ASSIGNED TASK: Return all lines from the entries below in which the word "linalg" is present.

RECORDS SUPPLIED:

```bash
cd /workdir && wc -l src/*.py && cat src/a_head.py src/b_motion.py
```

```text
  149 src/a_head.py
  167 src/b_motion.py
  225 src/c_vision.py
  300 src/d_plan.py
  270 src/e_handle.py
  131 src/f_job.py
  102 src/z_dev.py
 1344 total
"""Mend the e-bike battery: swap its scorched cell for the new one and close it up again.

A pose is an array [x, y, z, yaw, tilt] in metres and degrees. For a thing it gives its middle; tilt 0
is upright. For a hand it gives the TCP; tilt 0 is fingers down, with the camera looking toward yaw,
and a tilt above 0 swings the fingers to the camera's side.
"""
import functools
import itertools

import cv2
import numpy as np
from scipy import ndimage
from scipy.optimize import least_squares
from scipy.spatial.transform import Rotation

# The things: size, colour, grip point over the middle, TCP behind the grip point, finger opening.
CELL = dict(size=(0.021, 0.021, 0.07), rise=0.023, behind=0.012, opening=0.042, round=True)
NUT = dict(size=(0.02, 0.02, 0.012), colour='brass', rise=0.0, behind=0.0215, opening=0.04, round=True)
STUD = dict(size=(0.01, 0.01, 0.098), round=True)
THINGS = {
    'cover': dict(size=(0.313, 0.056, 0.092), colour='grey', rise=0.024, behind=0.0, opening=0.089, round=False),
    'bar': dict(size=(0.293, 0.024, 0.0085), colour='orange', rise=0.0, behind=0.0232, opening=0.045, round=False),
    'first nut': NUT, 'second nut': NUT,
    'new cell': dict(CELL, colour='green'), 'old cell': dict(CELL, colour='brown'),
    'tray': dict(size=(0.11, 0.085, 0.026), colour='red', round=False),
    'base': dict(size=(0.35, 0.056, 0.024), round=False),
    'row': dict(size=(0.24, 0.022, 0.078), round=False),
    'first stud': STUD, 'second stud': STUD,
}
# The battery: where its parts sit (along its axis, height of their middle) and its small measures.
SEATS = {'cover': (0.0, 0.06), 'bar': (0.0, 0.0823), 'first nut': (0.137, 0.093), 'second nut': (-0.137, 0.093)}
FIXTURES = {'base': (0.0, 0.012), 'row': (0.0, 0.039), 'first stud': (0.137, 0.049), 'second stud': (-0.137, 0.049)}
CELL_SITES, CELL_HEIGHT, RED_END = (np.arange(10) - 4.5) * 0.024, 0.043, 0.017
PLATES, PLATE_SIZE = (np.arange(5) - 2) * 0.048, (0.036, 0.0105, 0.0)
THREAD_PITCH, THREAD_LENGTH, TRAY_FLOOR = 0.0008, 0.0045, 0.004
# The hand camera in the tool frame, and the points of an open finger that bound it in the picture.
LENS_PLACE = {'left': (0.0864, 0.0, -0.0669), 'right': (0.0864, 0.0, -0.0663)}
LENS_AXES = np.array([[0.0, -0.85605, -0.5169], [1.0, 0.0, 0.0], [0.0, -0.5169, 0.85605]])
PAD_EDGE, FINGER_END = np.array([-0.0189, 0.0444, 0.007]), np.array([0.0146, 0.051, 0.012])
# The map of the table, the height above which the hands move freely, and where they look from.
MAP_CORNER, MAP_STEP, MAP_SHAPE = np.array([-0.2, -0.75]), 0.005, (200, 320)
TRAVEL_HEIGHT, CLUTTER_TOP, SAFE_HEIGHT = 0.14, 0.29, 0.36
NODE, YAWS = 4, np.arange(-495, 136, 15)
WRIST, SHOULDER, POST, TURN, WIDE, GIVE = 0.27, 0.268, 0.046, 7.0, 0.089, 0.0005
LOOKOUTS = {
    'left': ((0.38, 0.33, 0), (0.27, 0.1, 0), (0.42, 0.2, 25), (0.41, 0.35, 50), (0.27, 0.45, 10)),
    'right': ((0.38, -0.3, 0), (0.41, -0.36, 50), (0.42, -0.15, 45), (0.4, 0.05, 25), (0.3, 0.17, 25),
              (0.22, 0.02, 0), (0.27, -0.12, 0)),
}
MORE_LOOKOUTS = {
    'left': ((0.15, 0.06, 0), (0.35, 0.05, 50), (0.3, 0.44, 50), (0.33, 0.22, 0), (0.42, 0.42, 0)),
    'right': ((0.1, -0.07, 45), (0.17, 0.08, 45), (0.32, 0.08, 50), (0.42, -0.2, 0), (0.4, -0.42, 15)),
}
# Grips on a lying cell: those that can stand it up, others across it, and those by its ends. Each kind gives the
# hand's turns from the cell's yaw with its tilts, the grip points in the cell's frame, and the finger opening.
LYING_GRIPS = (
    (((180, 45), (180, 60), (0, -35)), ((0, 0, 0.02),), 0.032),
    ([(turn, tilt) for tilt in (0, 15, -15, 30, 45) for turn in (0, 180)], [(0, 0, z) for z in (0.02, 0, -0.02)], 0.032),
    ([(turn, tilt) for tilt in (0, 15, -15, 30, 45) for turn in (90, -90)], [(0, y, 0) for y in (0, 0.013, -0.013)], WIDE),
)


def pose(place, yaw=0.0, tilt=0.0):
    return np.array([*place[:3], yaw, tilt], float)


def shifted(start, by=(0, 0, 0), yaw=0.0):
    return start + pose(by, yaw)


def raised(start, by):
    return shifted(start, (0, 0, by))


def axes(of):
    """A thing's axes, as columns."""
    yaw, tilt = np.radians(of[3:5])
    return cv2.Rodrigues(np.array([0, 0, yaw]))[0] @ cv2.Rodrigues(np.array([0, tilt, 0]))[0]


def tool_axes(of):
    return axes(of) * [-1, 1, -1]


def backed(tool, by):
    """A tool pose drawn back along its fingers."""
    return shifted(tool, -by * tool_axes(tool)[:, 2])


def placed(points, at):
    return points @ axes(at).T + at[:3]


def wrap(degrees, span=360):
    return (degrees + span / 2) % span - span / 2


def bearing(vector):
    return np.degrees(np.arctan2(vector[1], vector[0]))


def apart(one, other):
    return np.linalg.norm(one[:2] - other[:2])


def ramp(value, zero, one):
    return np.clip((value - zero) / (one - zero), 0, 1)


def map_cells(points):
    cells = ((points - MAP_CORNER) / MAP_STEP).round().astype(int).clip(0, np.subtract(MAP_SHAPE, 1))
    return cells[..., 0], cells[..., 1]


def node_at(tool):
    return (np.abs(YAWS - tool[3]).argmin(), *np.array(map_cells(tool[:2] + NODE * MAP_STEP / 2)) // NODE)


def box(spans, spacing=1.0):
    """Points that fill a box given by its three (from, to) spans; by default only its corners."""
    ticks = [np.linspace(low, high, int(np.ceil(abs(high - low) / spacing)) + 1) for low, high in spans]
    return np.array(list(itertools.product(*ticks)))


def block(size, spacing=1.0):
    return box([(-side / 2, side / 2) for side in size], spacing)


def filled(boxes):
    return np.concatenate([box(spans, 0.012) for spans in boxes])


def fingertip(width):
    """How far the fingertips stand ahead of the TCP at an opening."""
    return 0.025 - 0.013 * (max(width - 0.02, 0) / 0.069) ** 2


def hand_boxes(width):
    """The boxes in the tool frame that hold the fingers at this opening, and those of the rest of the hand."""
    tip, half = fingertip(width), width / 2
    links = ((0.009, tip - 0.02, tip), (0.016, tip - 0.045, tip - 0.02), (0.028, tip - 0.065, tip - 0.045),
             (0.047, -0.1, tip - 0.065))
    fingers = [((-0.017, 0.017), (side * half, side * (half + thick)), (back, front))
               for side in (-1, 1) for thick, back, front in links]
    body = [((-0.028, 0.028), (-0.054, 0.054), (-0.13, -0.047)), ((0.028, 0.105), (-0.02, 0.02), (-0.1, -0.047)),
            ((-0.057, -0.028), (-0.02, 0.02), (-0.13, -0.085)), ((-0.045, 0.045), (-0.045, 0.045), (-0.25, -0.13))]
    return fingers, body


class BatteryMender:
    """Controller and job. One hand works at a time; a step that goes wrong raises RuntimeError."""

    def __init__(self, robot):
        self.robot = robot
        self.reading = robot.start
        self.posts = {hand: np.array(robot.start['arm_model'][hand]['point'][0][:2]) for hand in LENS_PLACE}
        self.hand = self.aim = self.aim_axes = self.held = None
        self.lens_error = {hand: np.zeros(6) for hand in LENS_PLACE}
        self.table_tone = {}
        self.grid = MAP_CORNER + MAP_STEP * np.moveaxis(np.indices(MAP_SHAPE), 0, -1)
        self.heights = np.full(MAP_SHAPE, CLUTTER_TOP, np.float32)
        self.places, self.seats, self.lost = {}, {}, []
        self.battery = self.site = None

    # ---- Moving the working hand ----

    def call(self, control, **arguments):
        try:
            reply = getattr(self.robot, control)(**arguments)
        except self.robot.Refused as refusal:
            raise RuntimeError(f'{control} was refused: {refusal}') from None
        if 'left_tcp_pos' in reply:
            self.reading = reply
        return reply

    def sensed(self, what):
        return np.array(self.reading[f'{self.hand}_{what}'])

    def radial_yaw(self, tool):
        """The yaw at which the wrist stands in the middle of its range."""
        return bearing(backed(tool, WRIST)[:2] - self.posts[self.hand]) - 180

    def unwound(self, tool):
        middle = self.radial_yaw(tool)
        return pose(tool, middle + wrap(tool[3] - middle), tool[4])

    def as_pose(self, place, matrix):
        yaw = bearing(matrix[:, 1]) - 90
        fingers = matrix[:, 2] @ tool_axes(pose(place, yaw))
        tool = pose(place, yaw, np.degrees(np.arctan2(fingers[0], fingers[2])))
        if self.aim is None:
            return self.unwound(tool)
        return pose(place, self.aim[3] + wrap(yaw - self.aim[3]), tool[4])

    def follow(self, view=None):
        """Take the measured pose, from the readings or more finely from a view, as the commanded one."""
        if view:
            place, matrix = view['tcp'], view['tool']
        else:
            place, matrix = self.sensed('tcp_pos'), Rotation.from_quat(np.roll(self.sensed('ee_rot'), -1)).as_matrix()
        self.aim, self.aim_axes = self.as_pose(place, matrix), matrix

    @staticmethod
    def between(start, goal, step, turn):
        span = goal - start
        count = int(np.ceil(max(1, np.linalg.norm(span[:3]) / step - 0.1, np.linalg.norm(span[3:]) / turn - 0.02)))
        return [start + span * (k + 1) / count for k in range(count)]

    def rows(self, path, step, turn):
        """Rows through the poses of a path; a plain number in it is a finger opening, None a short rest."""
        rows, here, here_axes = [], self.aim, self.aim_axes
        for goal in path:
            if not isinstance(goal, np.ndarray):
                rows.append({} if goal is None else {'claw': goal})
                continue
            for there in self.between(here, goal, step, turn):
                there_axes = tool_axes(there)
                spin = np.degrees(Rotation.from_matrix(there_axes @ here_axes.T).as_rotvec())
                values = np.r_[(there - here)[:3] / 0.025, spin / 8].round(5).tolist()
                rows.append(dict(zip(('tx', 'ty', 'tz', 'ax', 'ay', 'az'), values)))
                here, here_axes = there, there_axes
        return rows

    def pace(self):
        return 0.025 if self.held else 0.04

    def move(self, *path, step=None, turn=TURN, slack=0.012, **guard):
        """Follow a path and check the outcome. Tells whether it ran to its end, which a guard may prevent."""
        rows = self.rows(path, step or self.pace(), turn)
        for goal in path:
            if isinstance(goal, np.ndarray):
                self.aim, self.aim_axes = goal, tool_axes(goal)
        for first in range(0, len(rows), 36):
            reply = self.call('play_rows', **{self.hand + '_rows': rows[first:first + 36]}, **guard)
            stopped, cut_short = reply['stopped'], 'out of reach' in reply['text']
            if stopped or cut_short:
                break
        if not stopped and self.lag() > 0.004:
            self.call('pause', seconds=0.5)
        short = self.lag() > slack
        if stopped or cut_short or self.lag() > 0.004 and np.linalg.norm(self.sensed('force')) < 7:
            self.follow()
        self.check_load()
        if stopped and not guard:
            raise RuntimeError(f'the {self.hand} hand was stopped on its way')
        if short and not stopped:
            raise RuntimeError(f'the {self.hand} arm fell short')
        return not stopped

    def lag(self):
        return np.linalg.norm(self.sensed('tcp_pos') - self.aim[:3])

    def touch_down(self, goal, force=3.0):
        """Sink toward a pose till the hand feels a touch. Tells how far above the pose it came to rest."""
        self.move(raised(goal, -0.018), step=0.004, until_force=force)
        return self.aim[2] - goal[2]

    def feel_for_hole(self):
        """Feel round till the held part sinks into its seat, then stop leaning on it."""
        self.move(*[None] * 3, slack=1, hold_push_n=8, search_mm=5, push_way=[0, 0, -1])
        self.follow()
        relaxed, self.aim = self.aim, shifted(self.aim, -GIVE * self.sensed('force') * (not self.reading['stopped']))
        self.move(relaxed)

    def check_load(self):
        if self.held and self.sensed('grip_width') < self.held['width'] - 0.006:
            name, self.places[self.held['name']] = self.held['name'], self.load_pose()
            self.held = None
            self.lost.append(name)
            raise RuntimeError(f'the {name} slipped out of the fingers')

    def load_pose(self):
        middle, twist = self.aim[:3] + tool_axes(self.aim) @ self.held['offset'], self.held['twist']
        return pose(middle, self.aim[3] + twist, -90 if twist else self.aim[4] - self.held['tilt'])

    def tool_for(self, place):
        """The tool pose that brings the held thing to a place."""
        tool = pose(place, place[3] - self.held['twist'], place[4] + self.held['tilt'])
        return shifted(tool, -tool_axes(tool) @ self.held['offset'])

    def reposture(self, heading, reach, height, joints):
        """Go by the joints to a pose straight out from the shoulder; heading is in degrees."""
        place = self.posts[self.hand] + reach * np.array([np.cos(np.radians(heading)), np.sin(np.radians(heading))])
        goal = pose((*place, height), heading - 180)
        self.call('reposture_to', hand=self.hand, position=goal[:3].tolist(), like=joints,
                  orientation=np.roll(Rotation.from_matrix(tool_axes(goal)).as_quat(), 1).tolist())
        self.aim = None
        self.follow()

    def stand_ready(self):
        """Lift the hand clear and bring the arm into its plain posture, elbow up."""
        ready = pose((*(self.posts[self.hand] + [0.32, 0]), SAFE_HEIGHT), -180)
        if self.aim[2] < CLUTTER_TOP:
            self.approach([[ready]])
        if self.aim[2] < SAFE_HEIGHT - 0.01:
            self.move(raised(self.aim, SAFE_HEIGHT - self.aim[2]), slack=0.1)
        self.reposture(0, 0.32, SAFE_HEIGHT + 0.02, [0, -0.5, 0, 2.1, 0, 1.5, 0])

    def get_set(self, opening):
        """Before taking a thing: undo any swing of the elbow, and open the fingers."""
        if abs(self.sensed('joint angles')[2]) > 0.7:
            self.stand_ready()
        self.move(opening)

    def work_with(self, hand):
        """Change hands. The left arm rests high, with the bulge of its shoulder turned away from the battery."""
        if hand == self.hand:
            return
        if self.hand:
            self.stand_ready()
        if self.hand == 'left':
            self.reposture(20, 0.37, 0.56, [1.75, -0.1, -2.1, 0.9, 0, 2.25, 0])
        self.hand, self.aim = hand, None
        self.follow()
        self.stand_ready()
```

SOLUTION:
    return np.linalg.norm(one[:2] - other[:2])
        count = int(np.ceil(max(1, np.linalg.norm(span[:3]) / step - 0.1, np.linalg.norm(span[3:]) / turn - 0.02)))
        if stopped or cut_short or self.lag() > 0.004 and np.linalg.norm(self.sensed('force')) < 7:
        return np.linalg.norm(self.sensed('tcp_pos') - self.aim[:3])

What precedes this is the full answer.